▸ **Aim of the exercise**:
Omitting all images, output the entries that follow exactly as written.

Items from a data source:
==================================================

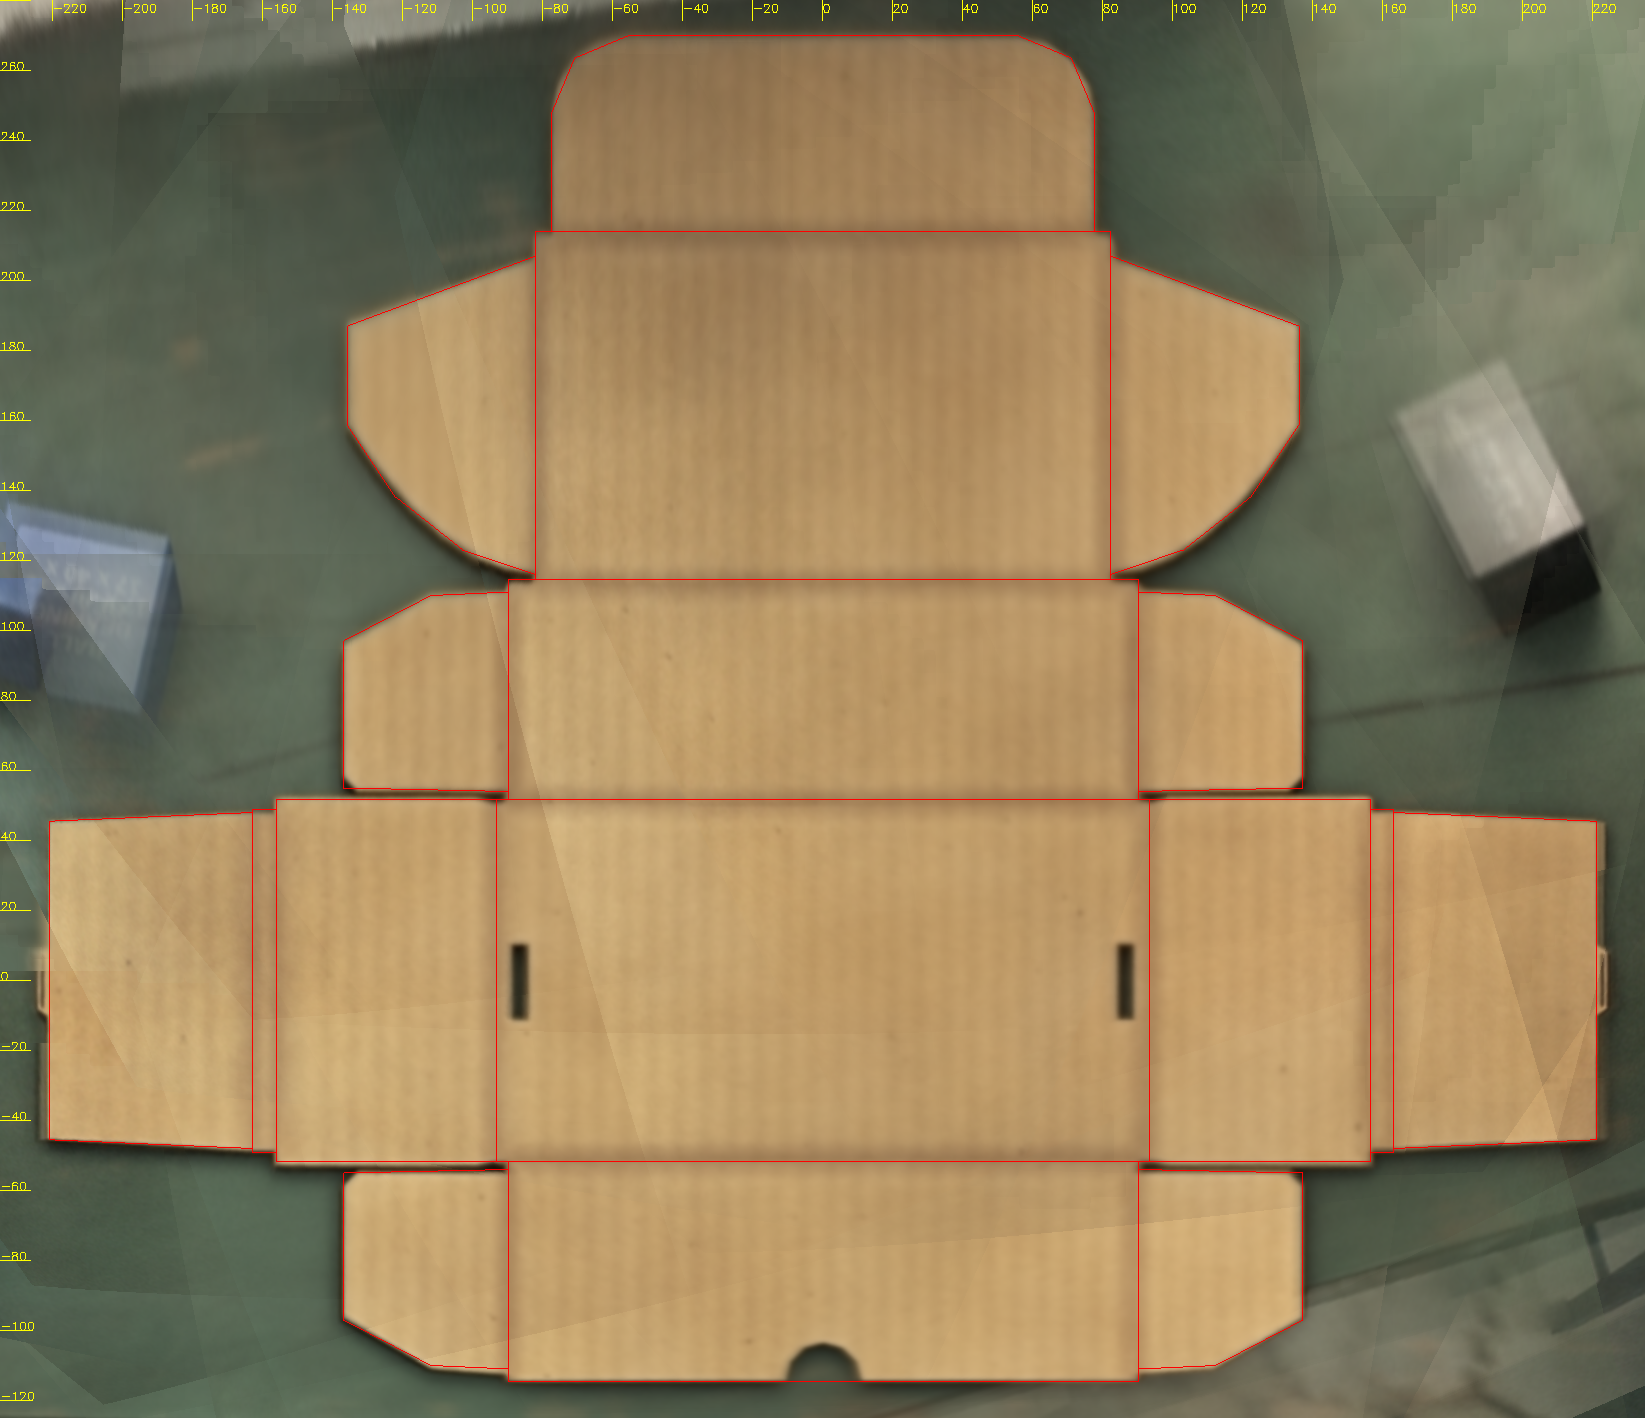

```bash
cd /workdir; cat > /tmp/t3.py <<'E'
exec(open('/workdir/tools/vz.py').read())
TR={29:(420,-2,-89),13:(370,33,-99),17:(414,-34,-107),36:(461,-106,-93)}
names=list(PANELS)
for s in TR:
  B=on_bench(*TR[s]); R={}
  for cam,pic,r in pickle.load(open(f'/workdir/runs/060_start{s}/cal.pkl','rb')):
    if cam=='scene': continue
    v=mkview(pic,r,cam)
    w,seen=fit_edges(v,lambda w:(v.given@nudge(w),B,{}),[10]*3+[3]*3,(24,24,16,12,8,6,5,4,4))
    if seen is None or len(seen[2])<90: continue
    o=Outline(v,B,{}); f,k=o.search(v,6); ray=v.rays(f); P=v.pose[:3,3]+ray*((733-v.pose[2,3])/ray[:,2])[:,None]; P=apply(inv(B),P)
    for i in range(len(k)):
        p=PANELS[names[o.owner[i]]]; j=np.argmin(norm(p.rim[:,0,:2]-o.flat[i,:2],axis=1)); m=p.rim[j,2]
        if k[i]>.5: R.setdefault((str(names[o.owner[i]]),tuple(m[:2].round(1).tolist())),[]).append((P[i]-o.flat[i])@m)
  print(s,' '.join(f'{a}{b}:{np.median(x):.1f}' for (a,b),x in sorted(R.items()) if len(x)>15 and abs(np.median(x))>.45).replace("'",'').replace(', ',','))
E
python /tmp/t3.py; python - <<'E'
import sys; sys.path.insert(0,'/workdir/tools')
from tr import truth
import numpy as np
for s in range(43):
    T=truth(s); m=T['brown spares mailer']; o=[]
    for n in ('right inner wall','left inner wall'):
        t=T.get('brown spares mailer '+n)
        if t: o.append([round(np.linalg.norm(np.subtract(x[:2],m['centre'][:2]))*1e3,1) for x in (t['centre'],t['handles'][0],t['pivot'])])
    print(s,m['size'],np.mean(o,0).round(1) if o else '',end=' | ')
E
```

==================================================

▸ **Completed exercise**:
```bash
cd /workdir; cat > /tmp/t3.py <<'E'
exec(open('/workdir/tools/vz.py').read())
TR={29:(420,-2,-89),13:(370,33,-99),17:(414,-34,-107),36:(461,-106,-93)}
names=list(PANELS)
for s in TR:
  B=on_bench(*TR[s]); R={}
  for cam,pic,r in pickle.load(open(f'/workdir/runs/060_start{s}/cal.pkl','rb')):
    if cam=='scene': continue
    v=mkview(pic,r,cam)
    w,seen=fit_edges(v,lambda w:(v.given@nudge(w),B,{}),[10]*3+[3]*3,(24,24,16,12,8,6,5,4,4))
    if seen is None or len(seen[2])<90: continue
    o=Outline(v,B,{}); f,k=o.search(v,6); ray=v.rays(f); P=v.pose[:3,3]+ray*((733-v.pose[2,3])/ray[:,2])[:,None]; P=apply(inv(B),P)
    for i in range(len(k)):
        p=PANELS[names[o.owner[i]]]; j=np.argmin(norm(p.rim[:,0,:2]-o.flat[i,:2],axis=1)); m=p.rim[j,2]
        if k[i]>.5: R.setdefault((str(names[o.owner[i]]),tuple(m[:2].round(1).tolist())),[]).append((P[i]-o.flat[i])@m)
  print(s,' '.join(f'{a}{b}:{np.median(x):.1f}' for (a,b),x in sorted(R.items()) if len(x)>15 and abs(np.median(x))>.45).replace("'",'').replace(', ',','))
E
python /tmp/t3.py; python - <<'E'
import sys; sys.path.insert(0,'/workdir/tools')
from tr import truth
import numpy as np
for s in range(43):
    T=truth(s); m=T['brown spares mailer']; o=[]
    for n in ('right inner wall','left inner wall'):
        t=T.get('brown spares mailer '+n)
        if t: o.append([round(np.linalg.norm(np.subtract(x[:2],m['centre'][:2]))*1e3,1) for x in (t['centre'],t['handles'][0],t['pivot'])])
    print(s,m['size'],np.mean(o,0).round(1) if o else '',end=' | ')
E
```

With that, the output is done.